The inspector raised an eyebrow. ‘She’s a client?’
‘Now and again,’ Dom sighed. ‘A pain in the arse, basically.’
‘I can imagine,’ said Carlyle sympathetically.
‘Having given it some thought, I would have to say that she is one of the most stupid, self-obsessed people that I’ve ever met in my life.’
‘That must be saying something.’
‘And I find it impossible to believe that she’s ever had any conversation worth listening in to, ever.’
‘Phone hacking is a serious crime,’ Carlyle mused, slipping into an empty chair, ‘apparently.’
Silver shot him the kind of amused stare that had been perfected over several decades. A former policeman turned drug dealer, he had a somewhat ambivalent attitude towards matters of law and order. In that respect, he wasn’t so different from Carlyle himself. ‘Now that we’ve cleared
that
up, Inspector, what is it that I can do for you?’
‘Trevor Miller.’
A look of disgust swept across Silver’s face. ‘That wanker! What’s he up to now?’
While Margaretha Zelle prattled away silently, Carlyle quickly ran through a potted history of the Duncan Brown case and its connection to Operation Redhead, omitting the bit about Miller turning up at his block of flats to give him a shoeing.
‘It’s amazing what people get wound up about,’ was Dom’s only response.
‘Yeah. But at the end of the day, we are talking about murder,’ Carlyle reminded him.
‘Of a bloody
journalist
,’ Dom sniffed. ‘Mitigating circumstances personified.’
‘Journalists have rights too,’ the inspector said primly.
On the TV, Ms Zelle pulled a handkerchief from the sleeve of her jacket and wiped away a tear. Dom waved an exasperated arm at the sobbing celeb. ‘This shows what a fucked-up society we are. In other places, when journalists get killed it’s because
they are trying to uncover some big story, trying to shine a spotlight on some social injustice, or whatever. A newspaper editor in Mexico was decapitated last week for trying to write about the drugs war.’

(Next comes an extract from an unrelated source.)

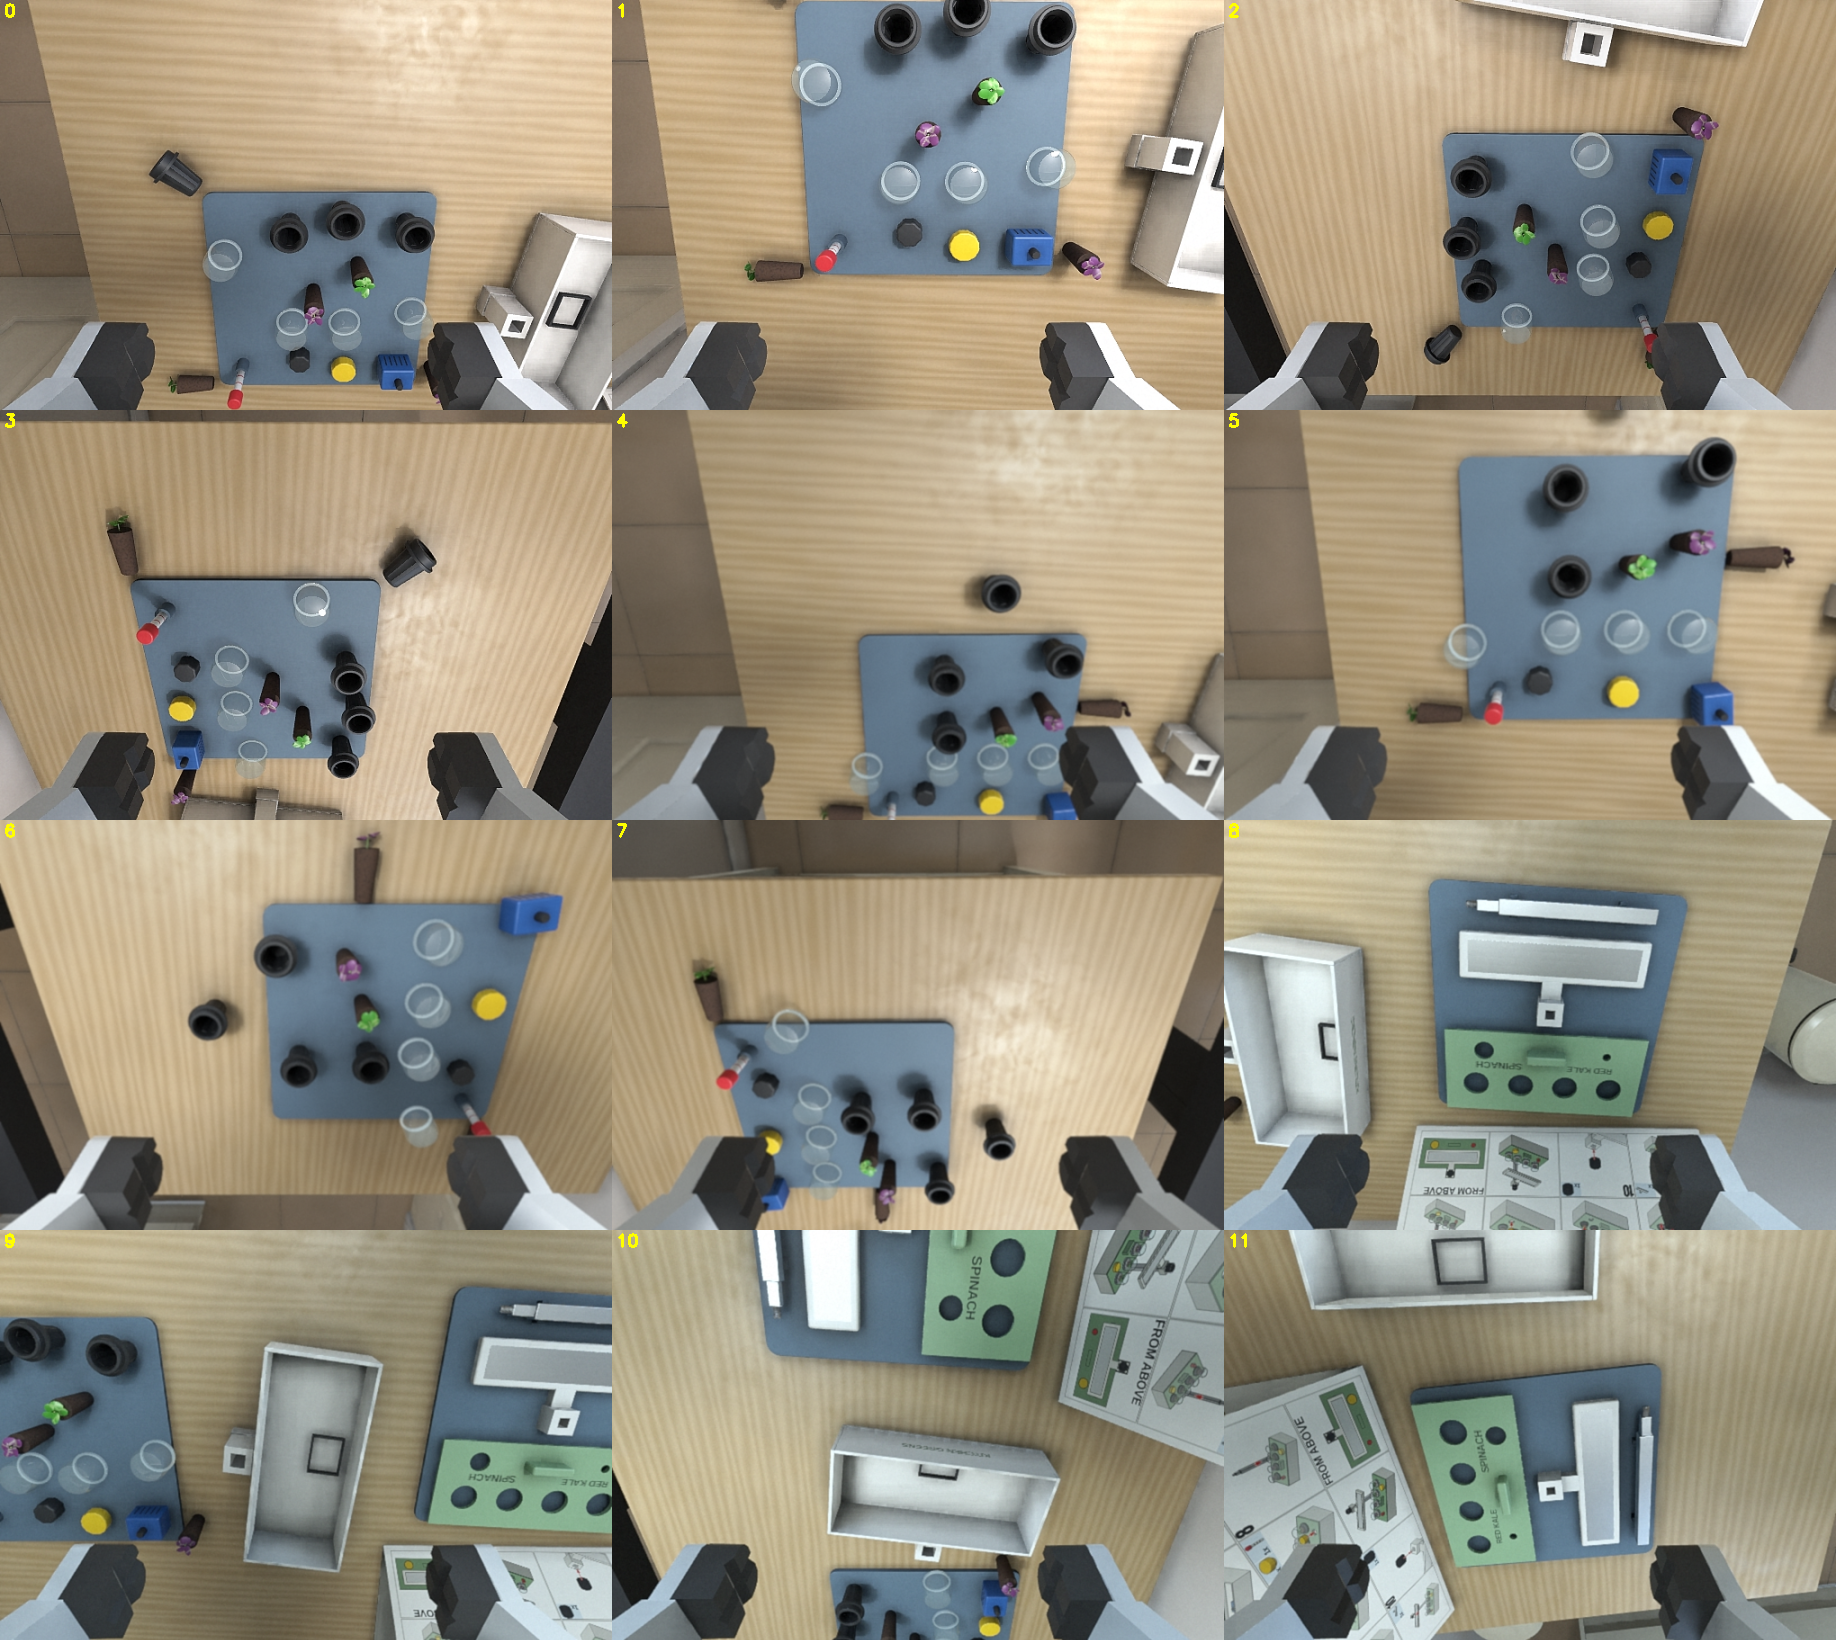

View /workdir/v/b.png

‘Mm.’ Where did that come from? Carlyle wondered. And aren’t you with the other side in that particular war? But their successful long-standing relationship was built on an understanding, among other things, that life was full of ironies.
‘Over here, on the other hand,’ Dom complained, ‘journalists are just lobotomized morons. Everything’s just about who’s fucking whom or promoting whatever shit show is on the telly on Saturday night.’
‘That’s just the way of the world.’ Leaning forward in his chair, Carlyle held up a hand. He didn’t have time for his mate going off on one about the shortcomings of contemporary British society. In small doses, Dom’s drug-dealer-as-sociologist shtick was interesting enough – but there was a time and a place. ‘Do you remember Charlie Ross?’
Dom thought about it for a moment. ‘Sergeant Charlie Ross?’
‘The self-same,’ Carlyle nodded.
‘Rucking at Orgreave Colliery.’
‘Amongst other places.’
‘Hard bastard.’
‘I reckon he’s somewhere in his eighties now, but still looking good. He came to see me this morning. Said he could offer me Miller’s head on a plate.’
‘What’s he got to do with Trevor?’
‘They run a private security and investigations firm together, called Wickford Associates.’
‘So why would good old Charlie want to fuck over his business partner?’